Abstract
BACKGROUND Despite recent attention given to medical errors, little is known about the kinds and importance of medical errors in primary care. The principal aims of this study were to develop patient-focused typologies of medical errors and harms in primary care settings and to discern which medical errors and harms seem to be the most important.
METHODS Thirty-eight in-depth anonymous interviews of adults from rural, suburban, and urban locales in Virginia and Ohio were conducted to solicit stories of preventable problems with primary health care that led to physical or psychological harm. Transcriptions were analyzed to identify, name, and organize the stories of errors and harms.

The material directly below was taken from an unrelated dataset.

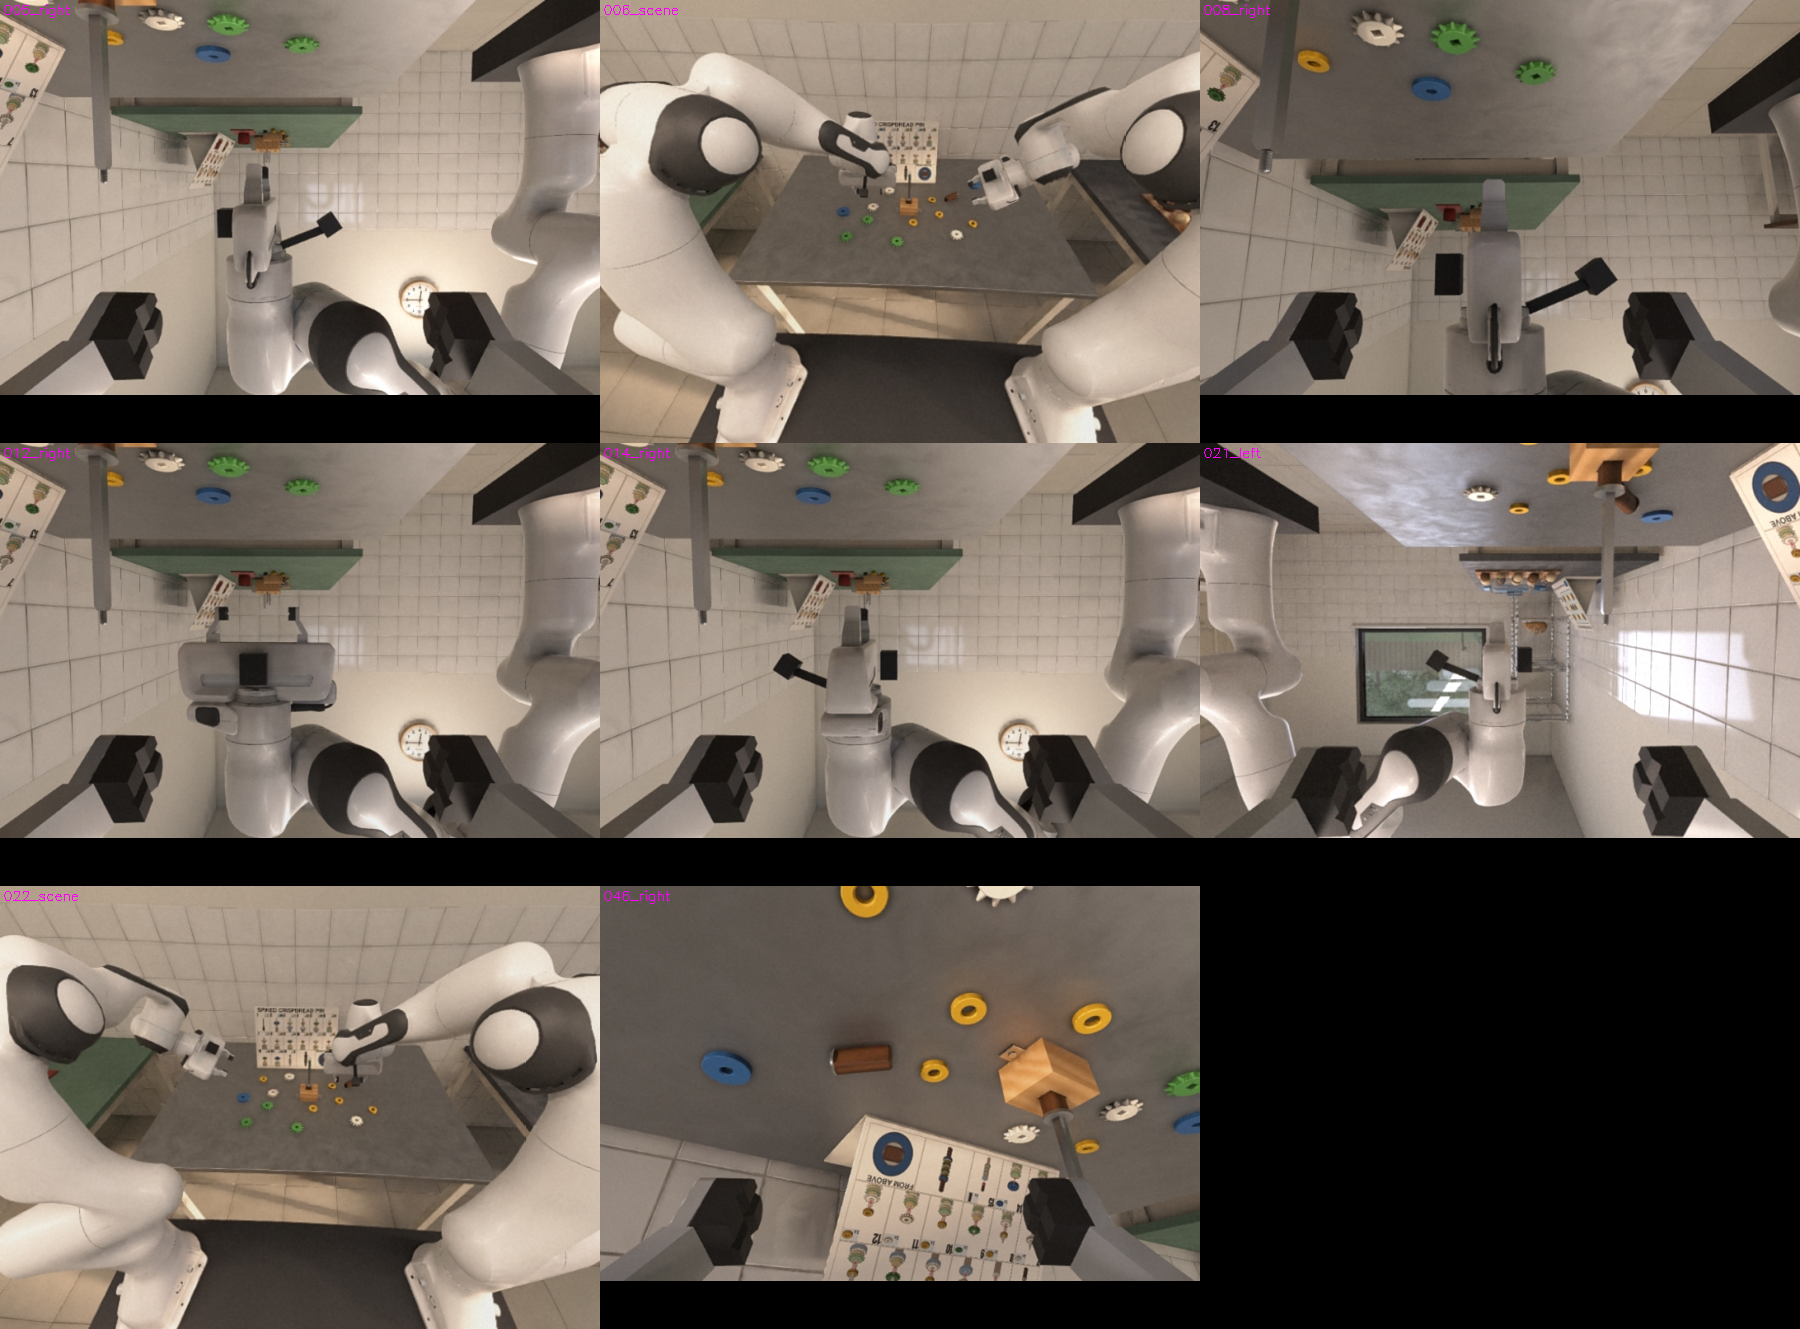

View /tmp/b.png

RESULTS The 38 narratives described 221 problematic incidents that predominantly involved breakdowns in the clinician-patient relationship (n = 82, 37%) and access to clinicians (n = 63, 29%). There were several reports of perceived racism. The incidents were linked to 170 reported harms, 70% of which were psychological, including anger, frustration, belittlement, and loss of relationship and trust in one’s clinician. Physical harms accounted for 23% of the total and included pain, bruising, worsening medical condition, and adverse drug reactions.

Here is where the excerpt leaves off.